Monday, May 18, 2009

Testing vs. Attendance

Recently I took several AP and IB tests. For those who do not know what the acronyms mean, they stand for Advanced Placement and International Baccalaureate tests, and they function as advanced tests that account for college credit or placement if a high enough score is obtained. They are the culminations of a year or two of advanced high school classes, and test a student's ability to master advanced material in a variety of fields.
I can attest that these tests are very difficult, depending on the person's abilities. For instance, in my case, the mathematics IB and chemistry IB tests I took were difficult, while the English and history exams were rather less difficult. But whatever the level of difficulty, these tests adequately measure a student's knowledge and skill in the given area.
While I take an IB or AP exam, I am excused for school with my absence not counting against me. I am responsible for obtaining whatever homework is assigned while I am gone, and completing all assignments as quickly as possible.
Two odd things occurred during this period that prompted offshoots of revolutionary thought within the attention-deficit corridors of my mind. The first was the realization that the free time spent outside of class actually forced me to learn more than I would in class, due to the pressure of the exams and their difficult nature. Also, without a teacher to rely on, I had to practice concepts over and over to ensure mastery. The second was that the little time I did spend in class was far more focused than the usual 59 minutes in a given period that I only spend 20% of working. Shorter class time made it crucial that I obtain whatever information I needed as quickly as possible.
These two observations sparked an interesting idea.
What if the public-school system began to shift its focus from attendance to testing?
To explain this notion that the public-school system focuses more on attendance than testing, I have to diverge a little from the main topic and relate some personal history. I was homeschooled until I was 15, learning music, English, and history from my mother, and Latin, mathematics and biology from tutors. When I determined to attend public school rather than a local community college, I attempted to earn some high school credit by taking a California placement test that measures high school aptitude. I scored in the 97th percentile, and attempted to present that score and documentation to my local high school.
Unfortunately, this did not account for any credit. The reasons given were that it did not demonstrate enough attendance in class that argued mastery of material, I could not prove I had mastered all the material or that I could perform well over an entire school year in a class, and also that the difficulty of public school differed vastly from homeschooling.
Essentially, my counselor told me, the time spent in a classroom was integral to ensuring a student had actually learned and absorbed the material, whereas a test cannot accurately measure an entire breadth of knowledge.
I realized an inherent contradiction: if AP and IB exams can measure college credit, how does a high school aptitude test differ from accounting as credit?
However, I simply decided to graduate high school in three years by taking extra classes at a local community college and obtaining some waivers. I managed to obtain the necessary credits after some extra effort during my senior and sophomore years as well as participating in several sports in order to obtain PE credits.
Thus, after laboring rather harder than normal to graduate high school, I reflected upon the choices I'd made, and returned to that original counseling conversation during sophomore year. And I thought, Why is it not permissible to focus more on testing overall during school rather than attendance as a measurement of ability?
Testing does accurately measure knowledge of a subject, as evidenced by the AP and IB exams. Other tests also are guaranteed by almost all college institutions to measure academic ability; SAT subject tests, GREs, MCATs, etc. Testing is used as a substitute for actual class time.
It does not fully seem reasonable that such a method cannot be used for high school credit. Perhaps one argument would be that such basic skills have to be learned through simple measurement of time spent in learning. Or another could be that not every kid who deserves a high school education can test well, thus they would not measure up to full standard in such a method even though otherwise they would function excellently in school.
However, I propose a compromise. Either a kid could account for credit by the usual method of attending class the full nine months, or he/she could obtain credit by testing out of classes, and earn credit for demonstrating mastery.
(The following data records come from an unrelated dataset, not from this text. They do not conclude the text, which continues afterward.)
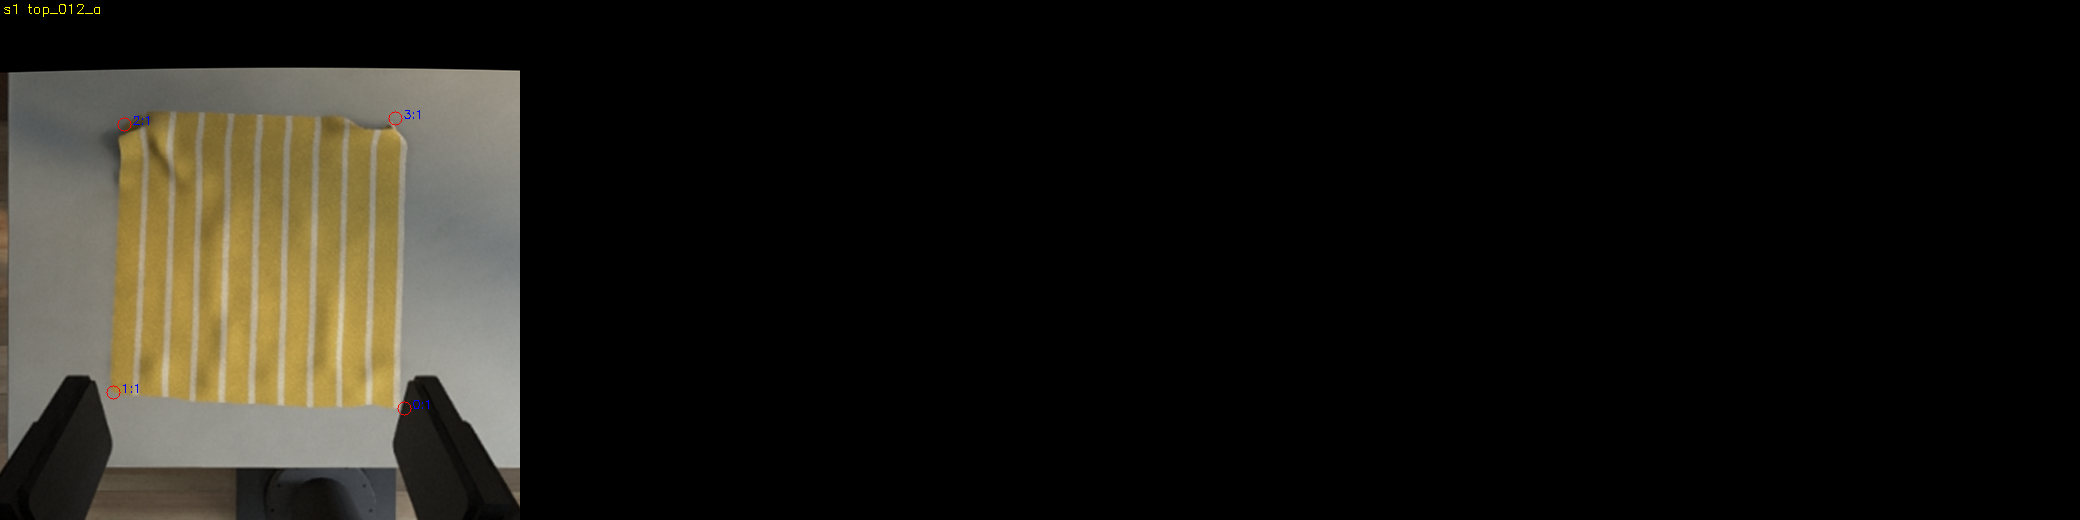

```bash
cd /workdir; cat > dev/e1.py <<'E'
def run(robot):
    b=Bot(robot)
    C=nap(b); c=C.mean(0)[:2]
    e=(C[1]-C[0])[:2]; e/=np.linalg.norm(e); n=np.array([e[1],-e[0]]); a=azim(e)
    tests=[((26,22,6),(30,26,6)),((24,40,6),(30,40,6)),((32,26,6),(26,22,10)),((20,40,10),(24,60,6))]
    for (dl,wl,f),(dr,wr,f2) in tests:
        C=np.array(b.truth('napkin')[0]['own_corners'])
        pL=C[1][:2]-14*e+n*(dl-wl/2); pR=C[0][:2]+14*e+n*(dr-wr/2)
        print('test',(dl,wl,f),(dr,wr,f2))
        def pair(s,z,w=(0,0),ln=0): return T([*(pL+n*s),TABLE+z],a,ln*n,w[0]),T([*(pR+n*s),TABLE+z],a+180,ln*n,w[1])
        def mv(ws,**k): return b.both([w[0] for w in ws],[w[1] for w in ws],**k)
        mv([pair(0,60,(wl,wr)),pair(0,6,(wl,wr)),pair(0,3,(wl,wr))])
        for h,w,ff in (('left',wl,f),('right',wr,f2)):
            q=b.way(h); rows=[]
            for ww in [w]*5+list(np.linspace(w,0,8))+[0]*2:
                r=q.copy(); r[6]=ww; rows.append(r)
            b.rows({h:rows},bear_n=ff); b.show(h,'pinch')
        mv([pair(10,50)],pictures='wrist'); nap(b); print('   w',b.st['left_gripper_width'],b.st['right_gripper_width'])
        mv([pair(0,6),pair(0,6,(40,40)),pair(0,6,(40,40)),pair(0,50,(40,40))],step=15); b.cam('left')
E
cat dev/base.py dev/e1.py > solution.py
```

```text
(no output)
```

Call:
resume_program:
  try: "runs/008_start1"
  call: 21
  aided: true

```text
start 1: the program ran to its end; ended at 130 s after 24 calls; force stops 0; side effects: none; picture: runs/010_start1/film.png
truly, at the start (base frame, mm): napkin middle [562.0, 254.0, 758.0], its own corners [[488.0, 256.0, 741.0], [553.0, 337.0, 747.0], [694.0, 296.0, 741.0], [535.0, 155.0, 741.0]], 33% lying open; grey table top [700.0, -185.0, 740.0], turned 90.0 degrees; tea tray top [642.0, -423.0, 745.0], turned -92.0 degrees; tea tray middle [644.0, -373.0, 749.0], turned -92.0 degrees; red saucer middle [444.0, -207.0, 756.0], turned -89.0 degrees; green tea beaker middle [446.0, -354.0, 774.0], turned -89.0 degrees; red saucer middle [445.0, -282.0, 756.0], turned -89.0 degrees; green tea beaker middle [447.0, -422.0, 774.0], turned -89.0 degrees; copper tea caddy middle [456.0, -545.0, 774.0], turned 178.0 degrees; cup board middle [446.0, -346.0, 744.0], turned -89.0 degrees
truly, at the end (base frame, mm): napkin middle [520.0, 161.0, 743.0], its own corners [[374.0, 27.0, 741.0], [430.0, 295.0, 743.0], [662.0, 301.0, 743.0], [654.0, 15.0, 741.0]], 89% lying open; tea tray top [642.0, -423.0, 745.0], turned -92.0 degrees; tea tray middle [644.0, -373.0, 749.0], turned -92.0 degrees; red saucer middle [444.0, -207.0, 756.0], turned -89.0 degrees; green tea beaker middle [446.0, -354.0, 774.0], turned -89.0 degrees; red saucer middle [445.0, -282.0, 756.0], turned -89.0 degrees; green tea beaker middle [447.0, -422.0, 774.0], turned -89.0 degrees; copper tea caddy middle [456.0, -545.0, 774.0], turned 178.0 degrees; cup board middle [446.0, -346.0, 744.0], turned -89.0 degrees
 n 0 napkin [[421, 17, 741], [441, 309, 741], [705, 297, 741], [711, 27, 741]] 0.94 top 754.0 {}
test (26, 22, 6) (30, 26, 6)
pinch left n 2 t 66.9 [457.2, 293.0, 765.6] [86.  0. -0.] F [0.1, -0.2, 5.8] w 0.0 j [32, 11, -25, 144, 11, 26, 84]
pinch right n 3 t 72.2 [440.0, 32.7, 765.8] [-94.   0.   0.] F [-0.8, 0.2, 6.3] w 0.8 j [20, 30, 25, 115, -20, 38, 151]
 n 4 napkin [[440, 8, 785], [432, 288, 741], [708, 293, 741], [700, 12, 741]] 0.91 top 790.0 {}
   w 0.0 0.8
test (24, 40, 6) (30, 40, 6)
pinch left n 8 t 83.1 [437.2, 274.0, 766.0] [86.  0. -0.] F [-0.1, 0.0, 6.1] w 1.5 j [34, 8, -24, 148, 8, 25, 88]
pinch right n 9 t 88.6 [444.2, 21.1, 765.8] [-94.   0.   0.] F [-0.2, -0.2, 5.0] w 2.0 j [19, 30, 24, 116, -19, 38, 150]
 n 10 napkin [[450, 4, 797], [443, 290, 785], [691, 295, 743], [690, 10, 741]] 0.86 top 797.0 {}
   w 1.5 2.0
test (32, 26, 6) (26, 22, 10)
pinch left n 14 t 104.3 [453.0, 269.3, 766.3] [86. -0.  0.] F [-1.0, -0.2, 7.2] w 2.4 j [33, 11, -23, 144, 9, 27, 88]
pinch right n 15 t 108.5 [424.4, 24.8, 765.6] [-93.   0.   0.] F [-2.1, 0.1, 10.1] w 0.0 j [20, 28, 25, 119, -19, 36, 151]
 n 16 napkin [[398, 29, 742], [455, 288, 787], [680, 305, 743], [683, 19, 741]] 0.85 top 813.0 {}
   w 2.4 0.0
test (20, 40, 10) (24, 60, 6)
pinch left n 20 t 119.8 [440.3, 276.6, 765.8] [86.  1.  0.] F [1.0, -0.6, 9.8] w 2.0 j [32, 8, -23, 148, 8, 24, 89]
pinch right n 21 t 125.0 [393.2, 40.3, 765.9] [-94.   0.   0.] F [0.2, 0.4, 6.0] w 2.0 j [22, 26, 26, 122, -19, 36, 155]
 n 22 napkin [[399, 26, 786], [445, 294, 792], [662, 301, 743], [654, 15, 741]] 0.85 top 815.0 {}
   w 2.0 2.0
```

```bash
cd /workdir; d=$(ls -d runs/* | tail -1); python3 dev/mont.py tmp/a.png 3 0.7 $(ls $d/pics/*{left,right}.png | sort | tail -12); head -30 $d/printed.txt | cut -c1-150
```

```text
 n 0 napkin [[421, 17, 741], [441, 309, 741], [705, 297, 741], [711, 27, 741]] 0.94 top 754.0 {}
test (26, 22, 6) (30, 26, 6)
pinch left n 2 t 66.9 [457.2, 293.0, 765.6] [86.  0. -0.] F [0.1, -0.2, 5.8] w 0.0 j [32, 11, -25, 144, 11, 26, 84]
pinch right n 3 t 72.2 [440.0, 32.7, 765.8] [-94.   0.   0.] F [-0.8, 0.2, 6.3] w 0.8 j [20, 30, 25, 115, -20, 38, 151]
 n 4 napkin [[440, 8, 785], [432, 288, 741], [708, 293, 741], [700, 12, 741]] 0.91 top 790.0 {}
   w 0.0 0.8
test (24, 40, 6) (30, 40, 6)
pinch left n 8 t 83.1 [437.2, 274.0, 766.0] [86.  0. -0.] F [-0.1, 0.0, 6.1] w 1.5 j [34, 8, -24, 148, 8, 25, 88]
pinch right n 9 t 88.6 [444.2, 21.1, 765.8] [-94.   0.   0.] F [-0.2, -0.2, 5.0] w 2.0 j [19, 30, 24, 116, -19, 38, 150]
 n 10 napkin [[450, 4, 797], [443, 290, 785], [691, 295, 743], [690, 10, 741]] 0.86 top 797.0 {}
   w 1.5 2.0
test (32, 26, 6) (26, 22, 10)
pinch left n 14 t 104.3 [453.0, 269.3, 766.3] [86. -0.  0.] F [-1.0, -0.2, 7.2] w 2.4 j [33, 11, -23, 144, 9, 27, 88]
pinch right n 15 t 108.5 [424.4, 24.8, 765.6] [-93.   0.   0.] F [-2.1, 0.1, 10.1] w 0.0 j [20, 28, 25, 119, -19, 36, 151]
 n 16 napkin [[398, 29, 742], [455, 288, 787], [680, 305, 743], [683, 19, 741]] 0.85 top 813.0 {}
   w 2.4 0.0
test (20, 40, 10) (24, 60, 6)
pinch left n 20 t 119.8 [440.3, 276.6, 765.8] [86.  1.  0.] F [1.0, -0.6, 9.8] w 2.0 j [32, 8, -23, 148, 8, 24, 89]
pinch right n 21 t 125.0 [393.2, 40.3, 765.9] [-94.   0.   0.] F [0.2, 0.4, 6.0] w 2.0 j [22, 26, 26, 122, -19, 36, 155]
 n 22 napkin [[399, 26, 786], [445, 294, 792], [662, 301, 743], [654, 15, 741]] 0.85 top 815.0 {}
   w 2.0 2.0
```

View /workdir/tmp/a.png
Those who did not wish to test could attend school normally, and those who did not, could test out of their usual level. The key change would be that high school credit would be obtained by such a procedure, instead of mere placement. State laws would have to be transformed in accordance with new national regulations so that kids would be able to take standardized tests in order to move on to different levels in a variety of subjects.
What would such a process offer? Firstly, those children who were intelligent enough could graduate high school faster than normal, and begin careers or college-level education without the draining requirement of local public school attendance requirements. Secondly, the schools that supposedly offer kids this option by allowing local community college courses to account for high school credit would no longer have to force kids to commute and take classes away from their peers to obtain this option. Thirdly, homeschooled children could transfer easily into public schools without the usual brouhaha of counseling difficulty. There are several other benefits, yet those are the main ones that come to mind.
One objection is that school regulations as such allow for proper social environments and invaluble peer education. I would answer this objection with a question of why artificial environments of children between the ages of 14-18 ruled over by a few adults is considered the optimal environment for social learning when previous generations spent a majority of their social formation living with all manner of ages and familial situations. Socially, it is far better to experience diversity than to spend a majority of a year with kids of a similar age and experience.
I would welcome comments and discussion upon this question as I am sure that I have missed some points or perhaps there are aspects I have not considered.